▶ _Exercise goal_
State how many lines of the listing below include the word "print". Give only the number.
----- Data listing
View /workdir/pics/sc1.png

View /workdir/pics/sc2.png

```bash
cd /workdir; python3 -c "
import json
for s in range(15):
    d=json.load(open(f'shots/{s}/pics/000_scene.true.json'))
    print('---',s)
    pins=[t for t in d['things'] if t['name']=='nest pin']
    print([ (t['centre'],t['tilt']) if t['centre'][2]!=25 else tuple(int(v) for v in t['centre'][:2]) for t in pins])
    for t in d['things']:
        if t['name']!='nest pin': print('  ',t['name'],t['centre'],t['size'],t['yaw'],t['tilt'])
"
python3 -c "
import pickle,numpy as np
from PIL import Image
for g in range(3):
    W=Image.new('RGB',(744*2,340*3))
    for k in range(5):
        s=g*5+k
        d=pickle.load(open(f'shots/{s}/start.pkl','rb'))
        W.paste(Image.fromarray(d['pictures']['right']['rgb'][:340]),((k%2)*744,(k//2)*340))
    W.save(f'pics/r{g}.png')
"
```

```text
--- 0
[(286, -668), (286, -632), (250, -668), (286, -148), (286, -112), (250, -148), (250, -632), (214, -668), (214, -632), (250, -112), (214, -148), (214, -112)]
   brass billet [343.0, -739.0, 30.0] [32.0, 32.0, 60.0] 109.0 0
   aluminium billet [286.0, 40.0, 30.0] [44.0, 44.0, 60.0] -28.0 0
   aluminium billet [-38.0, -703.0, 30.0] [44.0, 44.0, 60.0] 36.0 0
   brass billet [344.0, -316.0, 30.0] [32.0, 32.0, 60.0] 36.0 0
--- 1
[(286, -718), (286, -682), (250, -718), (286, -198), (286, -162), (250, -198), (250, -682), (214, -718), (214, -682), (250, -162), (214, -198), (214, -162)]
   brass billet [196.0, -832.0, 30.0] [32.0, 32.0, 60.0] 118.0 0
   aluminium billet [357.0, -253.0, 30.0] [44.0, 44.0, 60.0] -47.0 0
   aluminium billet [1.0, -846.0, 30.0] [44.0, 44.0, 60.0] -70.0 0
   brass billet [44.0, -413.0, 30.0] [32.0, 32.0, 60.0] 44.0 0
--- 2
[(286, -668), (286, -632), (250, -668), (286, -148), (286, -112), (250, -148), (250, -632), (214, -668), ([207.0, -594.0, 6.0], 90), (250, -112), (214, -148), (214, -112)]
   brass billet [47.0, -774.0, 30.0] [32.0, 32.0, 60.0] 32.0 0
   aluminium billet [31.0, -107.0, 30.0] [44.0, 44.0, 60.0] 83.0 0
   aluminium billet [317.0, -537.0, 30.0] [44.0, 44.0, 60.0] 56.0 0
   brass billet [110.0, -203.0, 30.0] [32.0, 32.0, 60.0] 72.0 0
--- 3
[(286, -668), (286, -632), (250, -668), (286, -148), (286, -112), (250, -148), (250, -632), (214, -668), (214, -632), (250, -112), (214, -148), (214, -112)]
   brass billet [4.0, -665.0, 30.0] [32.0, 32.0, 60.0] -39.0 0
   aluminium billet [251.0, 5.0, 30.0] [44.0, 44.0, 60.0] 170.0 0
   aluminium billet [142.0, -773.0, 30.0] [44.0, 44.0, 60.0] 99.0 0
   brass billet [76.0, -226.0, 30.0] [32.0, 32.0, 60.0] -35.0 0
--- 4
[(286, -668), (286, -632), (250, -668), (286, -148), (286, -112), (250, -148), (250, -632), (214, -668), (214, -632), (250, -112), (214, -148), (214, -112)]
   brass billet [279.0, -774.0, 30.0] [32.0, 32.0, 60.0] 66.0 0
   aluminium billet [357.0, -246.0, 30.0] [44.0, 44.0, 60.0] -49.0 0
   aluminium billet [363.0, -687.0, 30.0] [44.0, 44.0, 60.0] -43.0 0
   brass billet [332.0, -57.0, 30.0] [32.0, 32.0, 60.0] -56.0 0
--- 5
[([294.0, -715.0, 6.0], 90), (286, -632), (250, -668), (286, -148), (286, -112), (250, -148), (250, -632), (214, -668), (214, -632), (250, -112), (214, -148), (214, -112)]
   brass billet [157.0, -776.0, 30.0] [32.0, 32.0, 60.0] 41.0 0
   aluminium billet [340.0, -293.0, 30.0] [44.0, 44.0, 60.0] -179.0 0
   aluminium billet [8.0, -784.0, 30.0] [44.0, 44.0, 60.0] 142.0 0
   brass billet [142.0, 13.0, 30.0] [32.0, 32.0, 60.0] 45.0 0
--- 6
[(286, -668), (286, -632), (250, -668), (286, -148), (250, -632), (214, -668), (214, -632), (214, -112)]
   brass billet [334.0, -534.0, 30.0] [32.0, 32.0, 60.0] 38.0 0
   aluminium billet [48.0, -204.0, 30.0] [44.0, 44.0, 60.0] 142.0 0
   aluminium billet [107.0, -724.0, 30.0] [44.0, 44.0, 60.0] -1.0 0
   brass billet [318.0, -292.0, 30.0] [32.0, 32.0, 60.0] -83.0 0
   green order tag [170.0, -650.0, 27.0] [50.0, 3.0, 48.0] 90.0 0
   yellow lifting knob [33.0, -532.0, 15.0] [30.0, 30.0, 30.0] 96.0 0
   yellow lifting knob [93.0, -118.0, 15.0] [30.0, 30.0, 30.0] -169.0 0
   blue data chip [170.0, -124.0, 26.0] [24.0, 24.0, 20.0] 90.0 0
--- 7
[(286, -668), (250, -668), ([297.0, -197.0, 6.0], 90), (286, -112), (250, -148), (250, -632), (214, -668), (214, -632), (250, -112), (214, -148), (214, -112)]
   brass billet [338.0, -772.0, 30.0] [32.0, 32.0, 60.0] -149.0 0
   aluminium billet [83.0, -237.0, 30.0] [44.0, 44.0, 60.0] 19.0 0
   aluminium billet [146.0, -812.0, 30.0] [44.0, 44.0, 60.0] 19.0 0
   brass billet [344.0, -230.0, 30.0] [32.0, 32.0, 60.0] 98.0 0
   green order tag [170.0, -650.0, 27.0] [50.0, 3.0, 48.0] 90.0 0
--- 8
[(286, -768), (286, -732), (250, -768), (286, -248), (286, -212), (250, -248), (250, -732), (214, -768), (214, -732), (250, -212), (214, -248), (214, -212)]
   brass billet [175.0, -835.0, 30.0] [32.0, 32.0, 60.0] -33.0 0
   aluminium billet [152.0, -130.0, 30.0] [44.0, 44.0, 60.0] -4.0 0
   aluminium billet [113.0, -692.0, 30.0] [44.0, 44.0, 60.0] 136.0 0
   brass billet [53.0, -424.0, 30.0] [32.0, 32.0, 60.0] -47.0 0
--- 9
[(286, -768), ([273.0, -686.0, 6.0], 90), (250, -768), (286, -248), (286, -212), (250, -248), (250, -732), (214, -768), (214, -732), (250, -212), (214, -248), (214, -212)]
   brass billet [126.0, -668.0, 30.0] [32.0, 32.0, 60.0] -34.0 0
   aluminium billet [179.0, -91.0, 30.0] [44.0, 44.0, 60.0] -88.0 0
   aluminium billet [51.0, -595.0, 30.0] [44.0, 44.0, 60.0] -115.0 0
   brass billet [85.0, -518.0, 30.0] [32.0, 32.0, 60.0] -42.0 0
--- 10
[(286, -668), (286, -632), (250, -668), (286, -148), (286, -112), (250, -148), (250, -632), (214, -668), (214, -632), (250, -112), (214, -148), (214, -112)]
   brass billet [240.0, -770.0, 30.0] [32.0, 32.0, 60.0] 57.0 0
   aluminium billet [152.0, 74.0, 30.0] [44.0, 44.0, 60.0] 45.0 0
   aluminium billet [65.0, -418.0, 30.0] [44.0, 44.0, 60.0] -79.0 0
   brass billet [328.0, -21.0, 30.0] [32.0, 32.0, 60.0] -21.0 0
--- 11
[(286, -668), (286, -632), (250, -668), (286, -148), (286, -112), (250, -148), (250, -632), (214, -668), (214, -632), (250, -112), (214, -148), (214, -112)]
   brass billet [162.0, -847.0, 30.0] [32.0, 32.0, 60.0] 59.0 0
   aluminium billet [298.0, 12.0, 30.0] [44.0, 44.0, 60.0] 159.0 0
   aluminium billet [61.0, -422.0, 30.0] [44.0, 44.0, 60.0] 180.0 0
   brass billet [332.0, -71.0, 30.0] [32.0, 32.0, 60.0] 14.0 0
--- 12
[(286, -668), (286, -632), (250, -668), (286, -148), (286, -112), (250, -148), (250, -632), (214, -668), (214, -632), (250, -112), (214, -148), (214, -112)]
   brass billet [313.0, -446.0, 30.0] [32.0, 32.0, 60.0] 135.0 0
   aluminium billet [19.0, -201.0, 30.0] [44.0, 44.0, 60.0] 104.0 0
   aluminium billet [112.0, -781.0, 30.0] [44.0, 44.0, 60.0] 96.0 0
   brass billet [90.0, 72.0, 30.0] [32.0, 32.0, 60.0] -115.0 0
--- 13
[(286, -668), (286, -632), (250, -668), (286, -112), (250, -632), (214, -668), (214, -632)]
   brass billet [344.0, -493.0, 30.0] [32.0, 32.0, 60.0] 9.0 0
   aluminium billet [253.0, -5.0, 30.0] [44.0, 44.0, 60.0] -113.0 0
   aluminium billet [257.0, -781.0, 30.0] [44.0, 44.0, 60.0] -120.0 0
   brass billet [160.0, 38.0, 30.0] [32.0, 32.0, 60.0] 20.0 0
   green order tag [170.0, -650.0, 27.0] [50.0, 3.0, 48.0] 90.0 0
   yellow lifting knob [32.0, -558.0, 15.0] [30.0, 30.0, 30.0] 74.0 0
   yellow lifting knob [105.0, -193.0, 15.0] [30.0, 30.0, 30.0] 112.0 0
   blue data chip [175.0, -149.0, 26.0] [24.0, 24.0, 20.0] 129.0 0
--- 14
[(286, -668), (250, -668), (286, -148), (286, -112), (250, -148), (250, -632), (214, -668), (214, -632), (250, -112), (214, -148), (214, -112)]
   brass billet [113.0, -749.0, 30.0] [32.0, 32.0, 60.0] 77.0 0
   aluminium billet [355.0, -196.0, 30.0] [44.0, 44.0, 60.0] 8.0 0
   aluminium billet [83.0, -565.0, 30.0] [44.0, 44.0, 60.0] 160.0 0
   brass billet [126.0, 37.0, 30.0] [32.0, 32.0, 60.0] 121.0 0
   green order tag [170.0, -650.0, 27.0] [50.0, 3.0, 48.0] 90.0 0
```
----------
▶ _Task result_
3